Feuer prüfen – Encounter School of Ministry

Meine persönliche katholische Unterscheidung der Encounter School of Ministry

Nach acht Quartalen Encounter School of Ministry: eine persönliche katholische Analyse über Charismen, Eucharistie, Prophetie, Heilung und Unterscheidung.

Feuer hat etwas Faszinierendes. Wer einmal in einer kalten Nacht vor einem Feuer gestanden ist, weiss: Man bleibt nicht unberührt. Feuer zieht an. Es wärmt, sammelt, erhellt, macht sichtbar, was vorher im Dunkeln lag. Vielleicht ist mir dieses Bild auch deshalb so präsent, weil das BLESS Missionswerk selbst eine Flamme im Logo trägt. Unsere Sehnsucht war von Anfang an nicht, ein weiteres kirchliches Projekt zu verwalten, sondern Feuer zu entfachen: Glauben, der wieder brennt; Herzen, die sich von Christus entzünden lassen; eine Kirche, die nicht nur Asche bewacht, sondern vom Heiligen Geist her neu leuchtet. Genau darum ist das Feuer für mich kein fremdes Bild. Es gehört zu meiner Berufung, zu unserem Missionswerk und zu meiner Hoffnung für die Kirche in der Schweiz.

Vielleicht habe ich gerade deshalb diese zweijährige Ausbildung begonnen. Nicht, weil mir das Feuer fremd wäre, sondern weil ich wissen wollte, ob es wirklich auf dem Altar brennt. Nach acht Quartalen habe ich sie nun abgeschlossen. Ich sass nicht am Rand und habe von aussen kommentiert. Ich war dabei. Ich habe die Vorträge gehört, die Unterlagen studiert, Aufgaben geschrieben, in Kleingruppen mitgearbeitet, gebetet, zugehört und manches auch dankbar empfangen. Gerade deshalb schreibe ich nicht leichtfertig. Wer Feuer gesehen hat, soll nicht so tun, als wäre da nur Rauch gewesen. Aber wer Feuer liebt, muss auch fragen, auf welchem Altar es brennt.

Altar mit Kerzenlicht als Bild für Eucharistie und katholische Unterscheidung der Geister

Aus dieser Prüfung ist eine ausführliche persönliche Analyse entstanden, die am Ende dieses Beitrags heruntergeladen werden kann. Sie ist keine offizielle kirchliche Beurteilung und kein Urteil über die Herzen der Verantwortlichen oder Teilnehmenden. Sie ist eine priesterliche Einschätzung nach eigener Teilnahme, eigener Auswertung der mir vorliegenden Materialien und ergänzender Recherche.

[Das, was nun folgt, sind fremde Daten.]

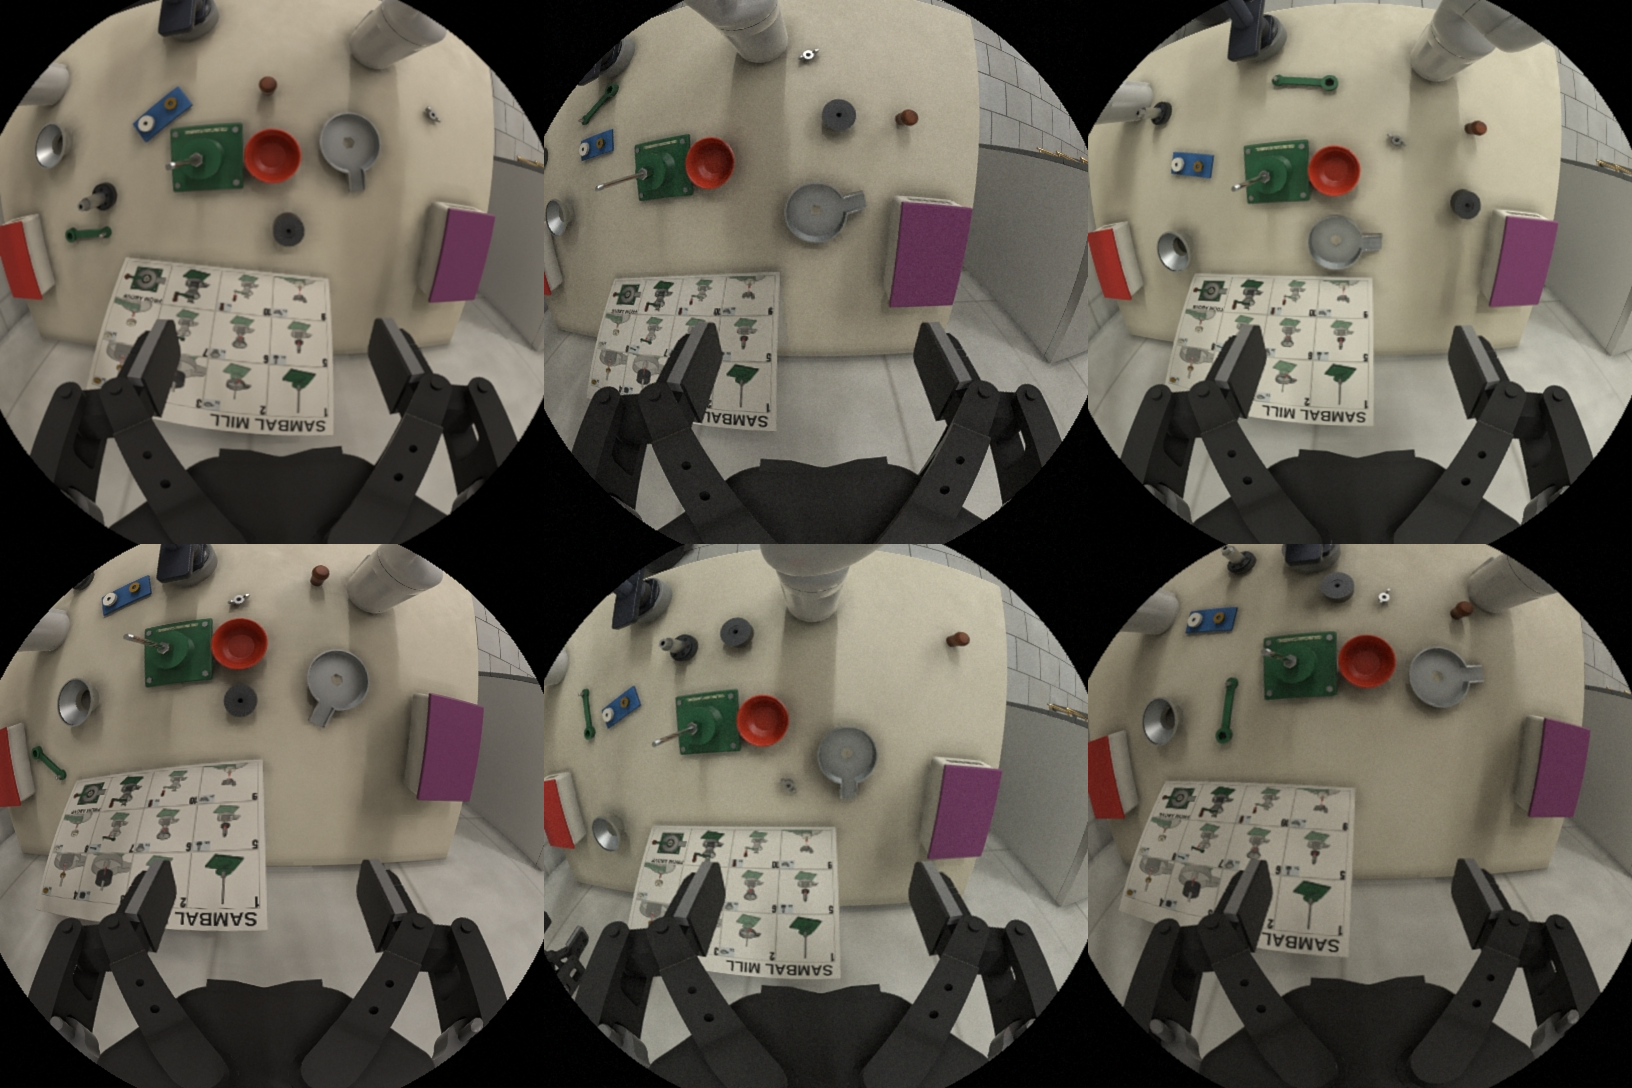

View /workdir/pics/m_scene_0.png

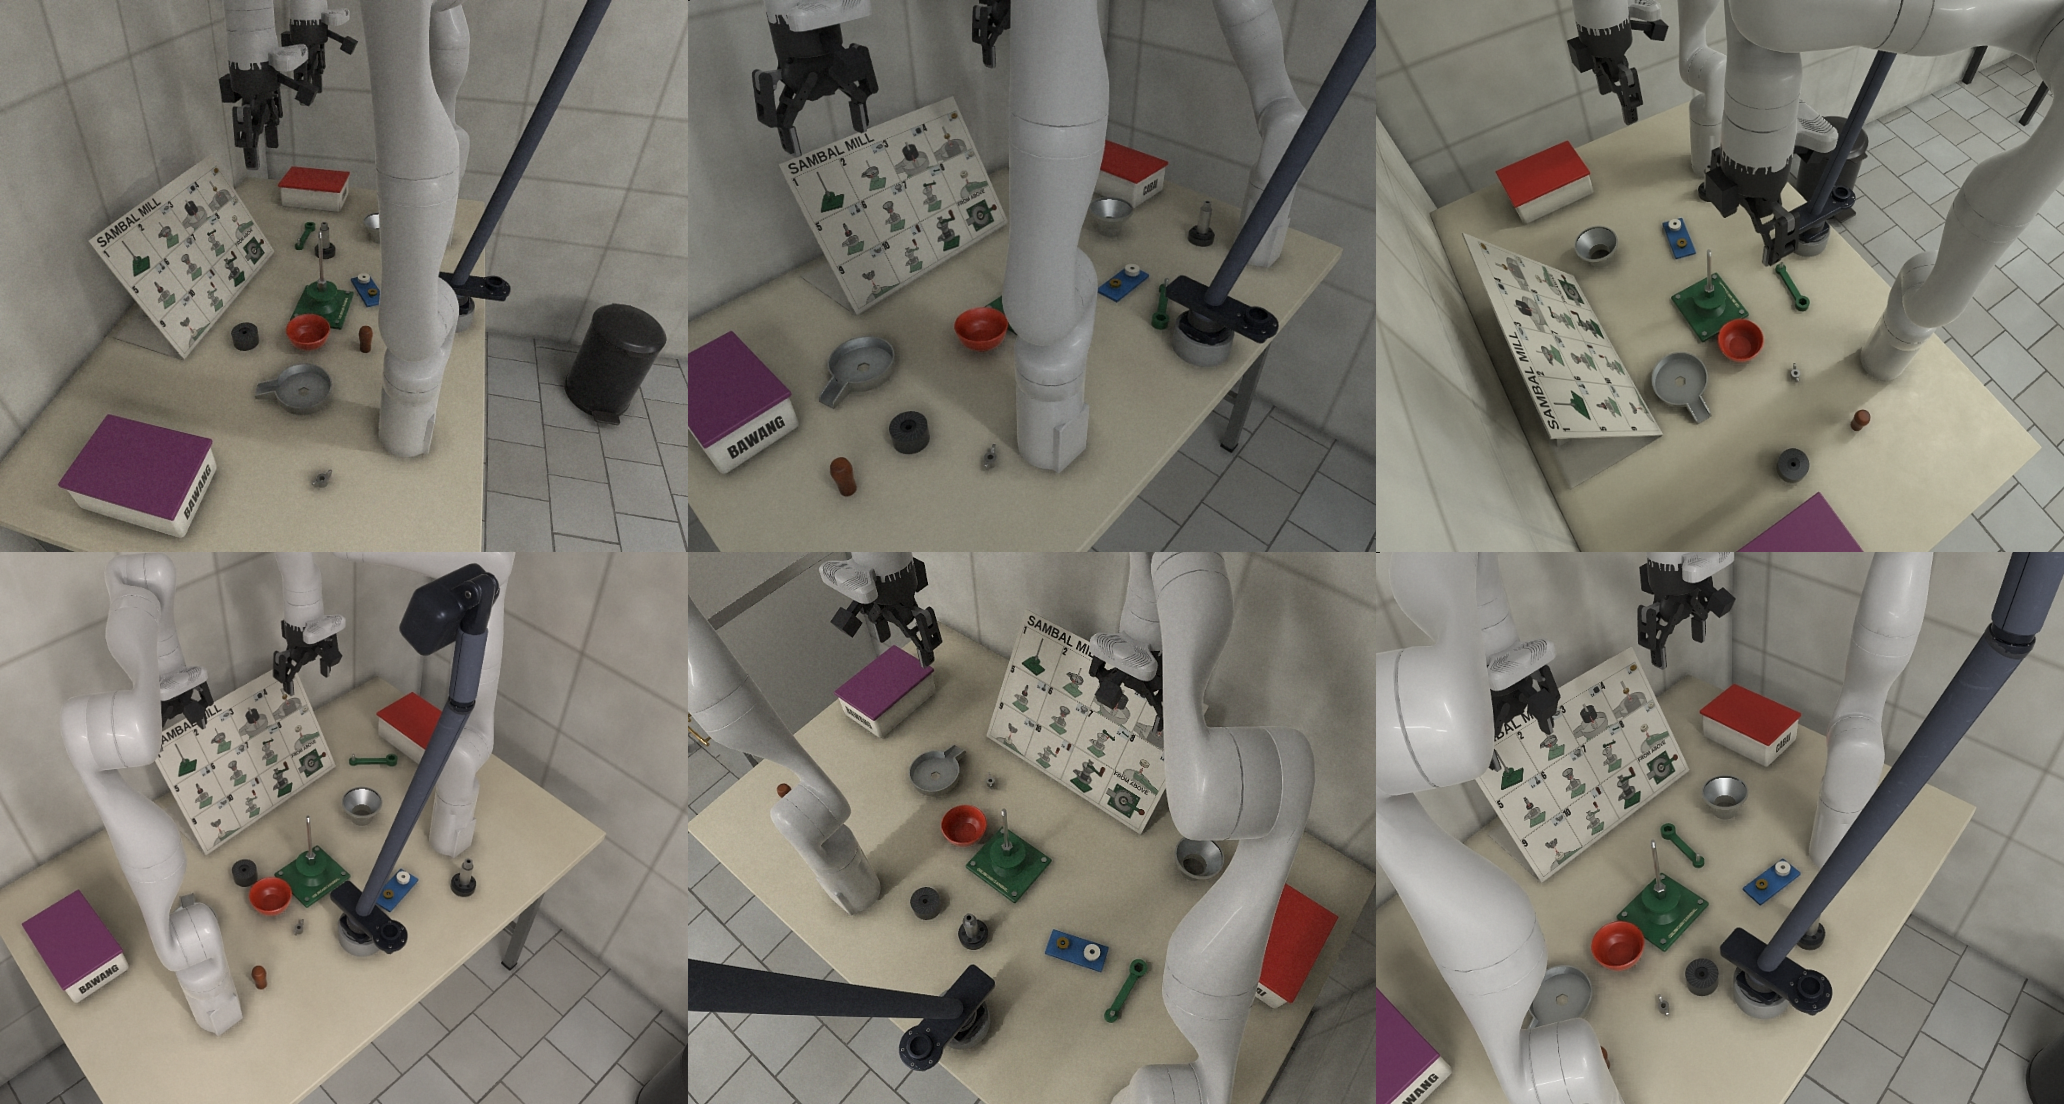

Und gleich zu Beginn möchte ich sagen: Ich habe bei Encounter viele Menschen erlebt, die Christus lieben. Menschen, die beten, die katholisch glauben wollen, die sich nicht mit einem müden Kirchenbetrieb zufriedengeben und die eine ehrliche Sehnsucht nach missionarischer Fruchtbarkeit in sich tragen. In einer Zeit, in der viele Pfarreien eher nach Verwaltungsstelle als nach brennendem Obergemach wirken, ist diese Sehnsucht nicht geringzuschätzen. Die Kirche braucht Laien, die beten, die Zeugnis geben, die für Menschen da sind und die wieder damit rechnen, dass Gott heute handelt.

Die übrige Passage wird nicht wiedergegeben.